Participants’ Ages, Sexualities and Gender Identities
There were approximately 2533 LGBTQ+ voices represented across the included articles. Participants’ mean ages ranged from 17.48 years to 66.4 years, with ages ranging from 15 years to 94 years. Participants’ reported sexualities and gender identities were diverse and not always possible to disaggregate across articles due to varying reporting methods of authors. Common sexualities and gender identities across the articles were lesbian, gay, bisexual, queer, pansexual, men who have sex with men, asexual, questioning, two-spirit, demisexual, cisgender woman, cisgender man, trans-woman/trans-feminine, trans-man/trans-masculine, non-binary, gender queer, agender, third gender, (Badhai) Hijra, gender fluid, gender questioning, trans and gender nonconforming.

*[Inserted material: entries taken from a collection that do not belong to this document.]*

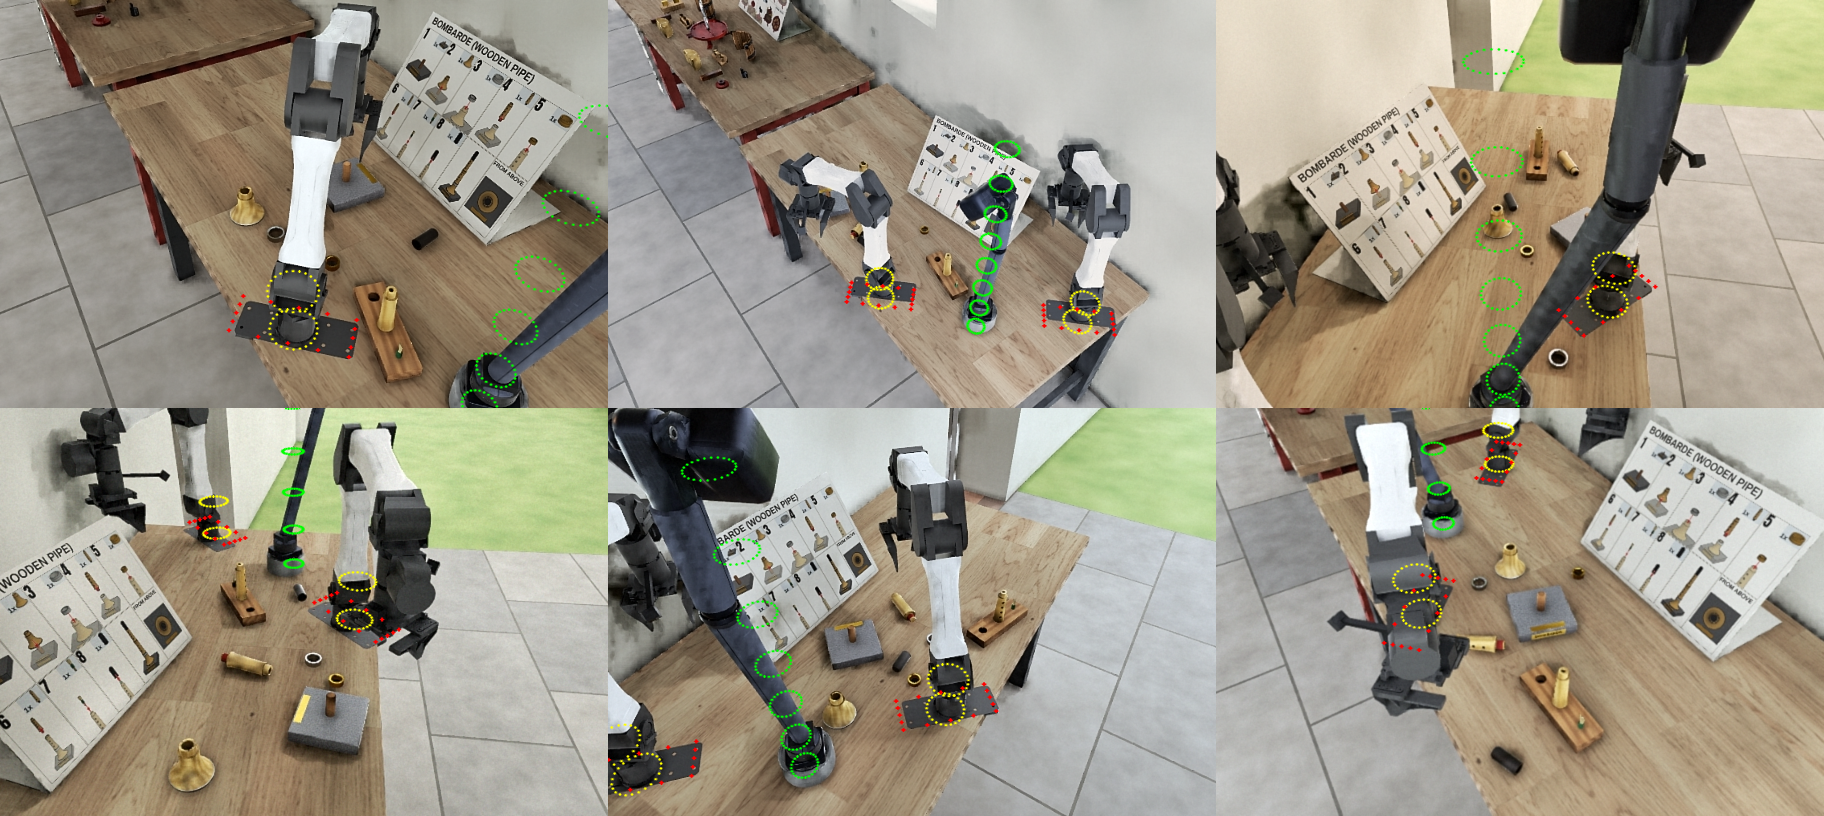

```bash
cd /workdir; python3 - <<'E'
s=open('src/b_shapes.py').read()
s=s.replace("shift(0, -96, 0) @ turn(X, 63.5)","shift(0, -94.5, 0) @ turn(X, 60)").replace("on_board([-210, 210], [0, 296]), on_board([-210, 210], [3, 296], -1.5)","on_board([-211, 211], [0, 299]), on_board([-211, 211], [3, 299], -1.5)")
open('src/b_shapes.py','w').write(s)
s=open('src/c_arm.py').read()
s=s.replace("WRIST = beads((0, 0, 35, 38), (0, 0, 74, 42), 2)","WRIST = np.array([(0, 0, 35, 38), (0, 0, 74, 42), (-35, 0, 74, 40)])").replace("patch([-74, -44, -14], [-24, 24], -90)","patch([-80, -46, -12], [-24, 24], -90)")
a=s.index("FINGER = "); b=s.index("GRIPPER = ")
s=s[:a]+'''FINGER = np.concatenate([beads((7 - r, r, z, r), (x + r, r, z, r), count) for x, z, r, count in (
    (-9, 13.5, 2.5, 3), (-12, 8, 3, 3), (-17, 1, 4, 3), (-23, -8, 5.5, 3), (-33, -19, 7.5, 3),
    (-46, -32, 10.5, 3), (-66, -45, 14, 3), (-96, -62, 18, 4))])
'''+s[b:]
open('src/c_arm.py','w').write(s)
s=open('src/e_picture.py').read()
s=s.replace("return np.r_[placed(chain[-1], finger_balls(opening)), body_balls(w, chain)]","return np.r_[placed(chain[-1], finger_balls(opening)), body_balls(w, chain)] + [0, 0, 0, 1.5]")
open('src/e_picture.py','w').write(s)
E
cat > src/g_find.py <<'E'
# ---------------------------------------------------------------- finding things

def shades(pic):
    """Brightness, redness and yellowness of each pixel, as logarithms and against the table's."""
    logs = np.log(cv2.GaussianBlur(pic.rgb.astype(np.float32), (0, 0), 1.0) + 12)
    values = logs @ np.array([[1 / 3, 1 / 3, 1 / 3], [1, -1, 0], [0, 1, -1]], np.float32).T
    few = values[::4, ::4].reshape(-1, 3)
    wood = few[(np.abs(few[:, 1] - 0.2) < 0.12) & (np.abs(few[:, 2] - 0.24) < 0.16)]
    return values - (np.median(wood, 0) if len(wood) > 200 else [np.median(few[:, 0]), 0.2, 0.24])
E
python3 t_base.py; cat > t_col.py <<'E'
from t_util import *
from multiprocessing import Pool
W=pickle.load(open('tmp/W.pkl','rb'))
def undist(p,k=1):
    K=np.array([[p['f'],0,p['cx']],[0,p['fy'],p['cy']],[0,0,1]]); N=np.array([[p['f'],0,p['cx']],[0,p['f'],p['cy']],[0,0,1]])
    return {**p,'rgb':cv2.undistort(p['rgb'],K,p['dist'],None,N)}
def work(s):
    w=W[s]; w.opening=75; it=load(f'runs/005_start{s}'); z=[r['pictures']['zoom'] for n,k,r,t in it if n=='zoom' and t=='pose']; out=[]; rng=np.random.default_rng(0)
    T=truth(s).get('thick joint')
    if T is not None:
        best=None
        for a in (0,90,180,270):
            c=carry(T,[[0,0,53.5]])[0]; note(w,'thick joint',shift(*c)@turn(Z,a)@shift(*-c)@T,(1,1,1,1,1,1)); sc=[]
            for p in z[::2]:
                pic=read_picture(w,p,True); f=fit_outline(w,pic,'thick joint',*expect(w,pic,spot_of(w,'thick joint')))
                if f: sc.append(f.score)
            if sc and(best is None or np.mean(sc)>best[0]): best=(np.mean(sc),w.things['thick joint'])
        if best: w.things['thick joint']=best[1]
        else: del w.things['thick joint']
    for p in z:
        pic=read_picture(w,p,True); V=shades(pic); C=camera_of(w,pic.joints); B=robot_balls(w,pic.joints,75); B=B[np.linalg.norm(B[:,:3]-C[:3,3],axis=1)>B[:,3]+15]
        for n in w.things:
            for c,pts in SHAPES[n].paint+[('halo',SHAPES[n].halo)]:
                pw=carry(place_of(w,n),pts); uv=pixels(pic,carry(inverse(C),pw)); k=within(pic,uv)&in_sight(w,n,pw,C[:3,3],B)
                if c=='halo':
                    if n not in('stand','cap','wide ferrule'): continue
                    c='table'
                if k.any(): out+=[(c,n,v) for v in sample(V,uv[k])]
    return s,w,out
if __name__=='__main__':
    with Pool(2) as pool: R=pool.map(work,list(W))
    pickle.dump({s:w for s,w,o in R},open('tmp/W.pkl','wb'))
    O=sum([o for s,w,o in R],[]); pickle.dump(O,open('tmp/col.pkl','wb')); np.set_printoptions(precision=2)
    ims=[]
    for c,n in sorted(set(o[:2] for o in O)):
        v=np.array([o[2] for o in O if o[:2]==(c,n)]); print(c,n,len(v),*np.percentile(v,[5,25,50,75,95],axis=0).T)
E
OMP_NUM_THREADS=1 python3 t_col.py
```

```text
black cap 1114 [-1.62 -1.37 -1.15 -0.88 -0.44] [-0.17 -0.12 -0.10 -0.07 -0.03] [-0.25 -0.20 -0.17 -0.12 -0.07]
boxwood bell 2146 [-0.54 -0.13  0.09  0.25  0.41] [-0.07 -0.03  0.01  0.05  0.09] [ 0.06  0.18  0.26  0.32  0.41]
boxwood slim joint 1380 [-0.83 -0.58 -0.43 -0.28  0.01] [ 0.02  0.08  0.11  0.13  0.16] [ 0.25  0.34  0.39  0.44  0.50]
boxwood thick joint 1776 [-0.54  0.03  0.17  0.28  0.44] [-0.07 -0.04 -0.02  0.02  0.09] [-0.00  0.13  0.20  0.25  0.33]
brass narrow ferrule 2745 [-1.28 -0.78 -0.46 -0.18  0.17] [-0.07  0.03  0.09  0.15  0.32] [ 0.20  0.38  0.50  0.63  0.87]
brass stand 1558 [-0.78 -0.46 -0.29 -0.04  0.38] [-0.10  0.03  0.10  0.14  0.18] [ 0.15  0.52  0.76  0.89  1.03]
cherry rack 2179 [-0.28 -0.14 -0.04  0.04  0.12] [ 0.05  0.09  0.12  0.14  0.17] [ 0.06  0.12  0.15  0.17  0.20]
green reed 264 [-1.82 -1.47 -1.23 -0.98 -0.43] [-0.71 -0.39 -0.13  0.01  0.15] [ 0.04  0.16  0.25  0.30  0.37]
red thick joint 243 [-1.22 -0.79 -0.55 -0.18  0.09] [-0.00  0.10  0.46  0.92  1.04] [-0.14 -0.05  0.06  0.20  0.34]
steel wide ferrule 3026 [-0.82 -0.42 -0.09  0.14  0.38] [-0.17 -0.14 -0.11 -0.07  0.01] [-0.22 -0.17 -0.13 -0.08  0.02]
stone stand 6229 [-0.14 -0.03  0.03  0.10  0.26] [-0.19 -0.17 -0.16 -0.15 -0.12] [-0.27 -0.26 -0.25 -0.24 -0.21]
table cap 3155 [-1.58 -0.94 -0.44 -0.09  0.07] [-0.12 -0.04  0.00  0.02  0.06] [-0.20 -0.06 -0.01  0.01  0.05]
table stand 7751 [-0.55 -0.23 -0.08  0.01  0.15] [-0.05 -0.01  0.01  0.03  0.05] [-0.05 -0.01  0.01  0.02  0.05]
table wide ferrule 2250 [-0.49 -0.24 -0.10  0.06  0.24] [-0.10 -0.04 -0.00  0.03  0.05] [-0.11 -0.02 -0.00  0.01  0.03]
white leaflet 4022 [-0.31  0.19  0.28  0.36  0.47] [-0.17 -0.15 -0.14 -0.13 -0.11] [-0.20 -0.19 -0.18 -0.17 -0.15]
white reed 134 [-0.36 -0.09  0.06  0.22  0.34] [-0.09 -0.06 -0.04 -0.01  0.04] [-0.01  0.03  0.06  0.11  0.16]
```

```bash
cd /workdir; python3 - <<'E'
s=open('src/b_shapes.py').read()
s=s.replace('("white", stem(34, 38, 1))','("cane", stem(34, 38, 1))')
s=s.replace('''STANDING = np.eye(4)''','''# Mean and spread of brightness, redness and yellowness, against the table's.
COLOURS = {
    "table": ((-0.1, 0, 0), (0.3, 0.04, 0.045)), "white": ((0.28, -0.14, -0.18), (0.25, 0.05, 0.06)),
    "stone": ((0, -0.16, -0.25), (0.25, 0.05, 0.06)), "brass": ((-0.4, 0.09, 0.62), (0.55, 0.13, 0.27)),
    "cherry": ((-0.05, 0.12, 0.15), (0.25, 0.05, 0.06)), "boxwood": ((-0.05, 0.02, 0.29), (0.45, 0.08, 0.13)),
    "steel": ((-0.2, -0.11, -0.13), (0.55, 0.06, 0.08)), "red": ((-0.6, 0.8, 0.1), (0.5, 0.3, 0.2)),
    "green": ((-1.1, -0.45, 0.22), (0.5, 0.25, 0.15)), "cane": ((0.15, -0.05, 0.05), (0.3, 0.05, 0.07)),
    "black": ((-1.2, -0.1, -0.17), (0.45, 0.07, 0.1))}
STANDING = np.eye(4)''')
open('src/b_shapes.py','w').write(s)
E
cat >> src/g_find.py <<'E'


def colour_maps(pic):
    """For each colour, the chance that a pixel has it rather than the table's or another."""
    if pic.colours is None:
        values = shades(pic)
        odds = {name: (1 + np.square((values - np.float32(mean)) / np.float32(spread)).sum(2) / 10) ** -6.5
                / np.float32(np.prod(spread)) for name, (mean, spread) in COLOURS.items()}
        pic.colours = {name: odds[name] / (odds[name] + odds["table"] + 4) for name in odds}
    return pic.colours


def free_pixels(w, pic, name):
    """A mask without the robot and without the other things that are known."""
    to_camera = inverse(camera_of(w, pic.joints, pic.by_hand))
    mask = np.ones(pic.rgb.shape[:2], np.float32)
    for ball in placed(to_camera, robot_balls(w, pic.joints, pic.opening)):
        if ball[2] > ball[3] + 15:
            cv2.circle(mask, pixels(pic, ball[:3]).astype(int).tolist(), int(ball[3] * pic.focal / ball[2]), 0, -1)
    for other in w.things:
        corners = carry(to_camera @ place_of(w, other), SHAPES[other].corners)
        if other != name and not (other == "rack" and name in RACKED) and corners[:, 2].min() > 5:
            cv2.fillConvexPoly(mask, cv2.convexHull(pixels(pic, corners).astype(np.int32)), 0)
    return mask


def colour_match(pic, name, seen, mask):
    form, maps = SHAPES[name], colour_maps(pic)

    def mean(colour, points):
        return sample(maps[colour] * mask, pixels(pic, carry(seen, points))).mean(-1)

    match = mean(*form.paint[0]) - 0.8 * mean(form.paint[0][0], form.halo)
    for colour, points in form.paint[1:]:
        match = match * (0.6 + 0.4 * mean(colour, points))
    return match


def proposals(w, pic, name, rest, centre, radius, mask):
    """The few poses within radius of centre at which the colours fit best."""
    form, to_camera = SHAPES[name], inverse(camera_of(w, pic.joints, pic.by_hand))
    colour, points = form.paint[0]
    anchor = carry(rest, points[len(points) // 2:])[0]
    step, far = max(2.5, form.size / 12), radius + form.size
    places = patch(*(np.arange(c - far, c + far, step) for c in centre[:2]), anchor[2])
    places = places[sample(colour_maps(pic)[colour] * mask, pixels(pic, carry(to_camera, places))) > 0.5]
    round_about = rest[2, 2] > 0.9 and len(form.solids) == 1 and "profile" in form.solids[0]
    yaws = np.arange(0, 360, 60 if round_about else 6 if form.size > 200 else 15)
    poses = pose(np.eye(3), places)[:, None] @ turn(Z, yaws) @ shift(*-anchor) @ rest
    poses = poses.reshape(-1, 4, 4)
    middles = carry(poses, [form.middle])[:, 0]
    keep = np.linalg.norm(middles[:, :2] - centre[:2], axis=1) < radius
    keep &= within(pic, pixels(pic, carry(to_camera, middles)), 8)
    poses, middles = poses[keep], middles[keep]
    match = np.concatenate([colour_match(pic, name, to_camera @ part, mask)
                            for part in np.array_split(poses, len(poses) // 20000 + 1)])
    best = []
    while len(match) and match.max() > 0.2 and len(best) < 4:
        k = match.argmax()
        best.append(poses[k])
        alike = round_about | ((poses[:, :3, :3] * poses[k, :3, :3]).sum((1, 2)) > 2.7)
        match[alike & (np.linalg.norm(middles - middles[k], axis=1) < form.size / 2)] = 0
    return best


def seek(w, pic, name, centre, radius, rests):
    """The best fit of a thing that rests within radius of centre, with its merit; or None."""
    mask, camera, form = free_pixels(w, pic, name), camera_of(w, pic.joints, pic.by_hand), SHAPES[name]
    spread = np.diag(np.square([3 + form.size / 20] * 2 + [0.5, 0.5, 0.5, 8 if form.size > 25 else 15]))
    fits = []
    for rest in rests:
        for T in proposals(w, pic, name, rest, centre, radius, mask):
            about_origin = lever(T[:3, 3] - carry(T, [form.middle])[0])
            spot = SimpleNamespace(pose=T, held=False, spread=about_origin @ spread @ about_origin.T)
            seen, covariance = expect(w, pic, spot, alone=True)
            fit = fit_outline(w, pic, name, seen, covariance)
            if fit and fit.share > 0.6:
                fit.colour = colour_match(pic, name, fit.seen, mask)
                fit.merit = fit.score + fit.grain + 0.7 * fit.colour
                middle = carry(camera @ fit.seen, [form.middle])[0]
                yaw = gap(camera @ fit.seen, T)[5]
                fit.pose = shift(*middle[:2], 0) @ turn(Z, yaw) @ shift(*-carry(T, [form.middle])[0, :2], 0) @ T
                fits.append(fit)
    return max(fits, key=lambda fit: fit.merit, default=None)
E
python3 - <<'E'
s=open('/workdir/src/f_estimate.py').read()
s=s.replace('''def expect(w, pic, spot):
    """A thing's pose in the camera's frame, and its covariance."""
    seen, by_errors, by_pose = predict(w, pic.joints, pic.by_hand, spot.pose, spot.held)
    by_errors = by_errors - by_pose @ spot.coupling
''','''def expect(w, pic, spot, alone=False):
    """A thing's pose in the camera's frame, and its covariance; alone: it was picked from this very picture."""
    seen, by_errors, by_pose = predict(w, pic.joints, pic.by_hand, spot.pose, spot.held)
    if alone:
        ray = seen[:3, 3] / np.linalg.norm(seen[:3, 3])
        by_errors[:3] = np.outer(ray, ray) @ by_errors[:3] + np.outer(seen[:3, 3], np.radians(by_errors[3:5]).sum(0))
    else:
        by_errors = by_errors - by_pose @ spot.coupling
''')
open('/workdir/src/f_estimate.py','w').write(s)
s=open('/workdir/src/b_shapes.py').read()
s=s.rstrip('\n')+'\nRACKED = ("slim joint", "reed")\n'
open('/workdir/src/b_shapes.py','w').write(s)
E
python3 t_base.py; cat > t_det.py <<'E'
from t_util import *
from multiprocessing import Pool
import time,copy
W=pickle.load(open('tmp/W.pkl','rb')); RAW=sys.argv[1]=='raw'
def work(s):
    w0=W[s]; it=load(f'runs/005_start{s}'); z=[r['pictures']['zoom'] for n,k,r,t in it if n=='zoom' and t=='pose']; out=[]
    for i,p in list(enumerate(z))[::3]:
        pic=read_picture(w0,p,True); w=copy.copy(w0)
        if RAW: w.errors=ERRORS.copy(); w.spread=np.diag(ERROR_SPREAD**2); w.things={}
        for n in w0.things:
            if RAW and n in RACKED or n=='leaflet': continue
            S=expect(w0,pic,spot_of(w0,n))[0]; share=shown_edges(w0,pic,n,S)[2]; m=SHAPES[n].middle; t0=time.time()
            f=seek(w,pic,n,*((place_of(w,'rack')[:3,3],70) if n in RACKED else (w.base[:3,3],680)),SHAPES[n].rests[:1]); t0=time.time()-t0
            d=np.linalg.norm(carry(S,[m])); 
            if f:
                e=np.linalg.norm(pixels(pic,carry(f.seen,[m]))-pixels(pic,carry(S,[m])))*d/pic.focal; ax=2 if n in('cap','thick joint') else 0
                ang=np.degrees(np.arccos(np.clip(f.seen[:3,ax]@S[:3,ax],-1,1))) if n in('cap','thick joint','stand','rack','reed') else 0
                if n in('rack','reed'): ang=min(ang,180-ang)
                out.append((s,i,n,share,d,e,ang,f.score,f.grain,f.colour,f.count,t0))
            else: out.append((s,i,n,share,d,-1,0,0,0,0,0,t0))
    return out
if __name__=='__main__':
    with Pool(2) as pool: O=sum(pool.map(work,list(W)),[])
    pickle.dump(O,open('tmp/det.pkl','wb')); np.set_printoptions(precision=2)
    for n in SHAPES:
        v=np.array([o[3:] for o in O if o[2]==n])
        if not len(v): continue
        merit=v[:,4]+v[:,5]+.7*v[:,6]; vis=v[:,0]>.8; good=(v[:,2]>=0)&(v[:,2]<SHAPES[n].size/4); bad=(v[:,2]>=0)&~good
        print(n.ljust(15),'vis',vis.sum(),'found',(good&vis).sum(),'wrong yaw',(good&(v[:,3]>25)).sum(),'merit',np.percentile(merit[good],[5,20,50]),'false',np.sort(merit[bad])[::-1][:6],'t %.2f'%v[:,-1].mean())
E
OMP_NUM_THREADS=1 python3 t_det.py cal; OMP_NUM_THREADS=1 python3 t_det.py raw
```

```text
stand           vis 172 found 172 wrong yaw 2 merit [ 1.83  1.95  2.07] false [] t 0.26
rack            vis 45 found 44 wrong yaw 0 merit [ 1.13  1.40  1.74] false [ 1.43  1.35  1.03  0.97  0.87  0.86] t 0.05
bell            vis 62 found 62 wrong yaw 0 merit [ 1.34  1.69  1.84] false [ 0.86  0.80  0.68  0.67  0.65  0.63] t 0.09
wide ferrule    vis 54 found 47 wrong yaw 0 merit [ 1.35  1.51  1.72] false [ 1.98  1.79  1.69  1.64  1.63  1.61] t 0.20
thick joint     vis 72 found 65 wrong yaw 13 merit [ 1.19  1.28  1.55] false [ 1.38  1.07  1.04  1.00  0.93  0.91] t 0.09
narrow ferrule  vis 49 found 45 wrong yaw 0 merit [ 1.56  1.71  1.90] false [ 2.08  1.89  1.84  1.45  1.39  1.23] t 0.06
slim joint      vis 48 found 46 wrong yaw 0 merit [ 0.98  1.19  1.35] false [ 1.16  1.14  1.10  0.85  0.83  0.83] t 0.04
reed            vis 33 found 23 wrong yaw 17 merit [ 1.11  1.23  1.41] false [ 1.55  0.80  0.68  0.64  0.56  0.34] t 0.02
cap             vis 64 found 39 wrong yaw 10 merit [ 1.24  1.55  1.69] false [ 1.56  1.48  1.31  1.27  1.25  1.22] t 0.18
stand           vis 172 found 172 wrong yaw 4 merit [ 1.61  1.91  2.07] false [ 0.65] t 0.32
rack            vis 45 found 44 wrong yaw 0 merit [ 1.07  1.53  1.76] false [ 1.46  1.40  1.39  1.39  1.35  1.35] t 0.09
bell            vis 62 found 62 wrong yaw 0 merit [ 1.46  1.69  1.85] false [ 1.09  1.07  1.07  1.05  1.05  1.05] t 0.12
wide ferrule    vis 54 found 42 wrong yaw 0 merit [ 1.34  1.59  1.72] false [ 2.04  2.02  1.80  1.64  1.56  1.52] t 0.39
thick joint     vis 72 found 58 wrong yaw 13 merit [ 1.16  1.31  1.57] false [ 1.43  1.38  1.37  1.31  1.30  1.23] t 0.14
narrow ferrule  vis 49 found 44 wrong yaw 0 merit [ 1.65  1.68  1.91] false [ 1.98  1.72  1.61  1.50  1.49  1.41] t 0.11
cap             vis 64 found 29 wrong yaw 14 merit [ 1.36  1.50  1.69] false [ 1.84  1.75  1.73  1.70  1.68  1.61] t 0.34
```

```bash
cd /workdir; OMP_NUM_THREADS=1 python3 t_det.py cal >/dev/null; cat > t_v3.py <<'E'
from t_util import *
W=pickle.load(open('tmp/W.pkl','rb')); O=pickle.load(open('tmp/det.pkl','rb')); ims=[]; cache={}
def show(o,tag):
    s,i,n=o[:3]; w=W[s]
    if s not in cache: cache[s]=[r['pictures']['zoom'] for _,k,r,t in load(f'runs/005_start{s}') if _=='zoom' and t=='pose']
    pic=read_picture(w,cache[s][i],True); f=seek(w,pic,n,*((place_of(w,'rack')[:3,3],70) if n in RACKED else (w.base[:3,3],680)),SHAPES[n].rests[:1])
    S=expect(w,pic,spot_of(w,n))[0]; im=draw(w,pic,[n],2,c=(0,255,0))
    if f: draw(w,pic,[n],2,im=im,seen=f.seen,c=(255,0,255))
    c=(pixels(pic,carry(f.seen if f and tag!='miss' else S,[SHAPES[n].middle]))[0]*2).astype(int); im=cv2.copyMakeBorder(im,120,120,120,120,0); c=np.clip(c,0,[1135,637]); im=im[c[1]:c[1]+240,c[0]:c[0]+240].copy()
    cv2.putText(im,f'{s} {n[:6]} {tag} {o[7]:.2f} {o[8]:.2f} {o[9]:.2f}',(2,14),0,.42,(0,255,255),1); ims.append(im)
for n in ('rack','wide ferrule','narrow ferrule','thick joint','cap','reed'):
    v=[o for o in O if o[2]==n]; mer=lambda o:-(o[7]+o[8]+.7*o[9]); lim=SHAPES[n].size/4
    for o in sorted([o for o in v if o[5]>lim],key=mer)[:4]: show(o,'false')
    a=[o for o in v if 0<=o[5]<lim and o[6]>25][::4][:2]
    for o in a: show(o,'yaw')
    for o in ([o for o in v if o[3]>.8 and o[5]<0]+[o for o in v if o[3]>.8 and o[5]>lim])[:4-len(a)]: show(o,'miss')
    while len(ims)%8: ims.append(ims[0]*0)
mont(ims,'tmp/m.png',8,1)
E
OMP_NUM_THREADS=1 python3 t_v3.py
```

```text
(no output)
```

Quality and Risk of Bias Assessment
In using the CASP-Q checklist, which contained 10 appraisal questions, the two authors (Author Initials Here) assessed 220 criteria over the 22 included articles and independently agreed on 152 items (69.1%). The majority of articles (n = 11; 50%) were rated ‘high’ quality, with six articles (27%) of ‘moderate’ quality and five articles (23%) of ‘low’ quality. Of the low quality papers, there were three that were rated of ‘very low’ quality (CASP-Q score ≤4.5) with scores of 4.5 (Preeti & Kaur, 2020), 3 (Paceley et al., 2021) and 0.5 (Thankachan et al., 2020), respectively (Table 2). The primary limitation across all articles, regardless of their overall quality rating, was in their adequately addressing the relationship between researcher/s and participants. For those articles rated ‘moderate’ or below, limitations also related to whether the analyses were of sufficient rigour. Sensitivity analysis indicated that the five articles rated ‘low’ or ‘very low’ quality did not provide unique contribution to the synthesis findings. This result, taken together with the reliance on high and moderately quality articles supported a lower risk of bias from methodological quality on the synthesis findings.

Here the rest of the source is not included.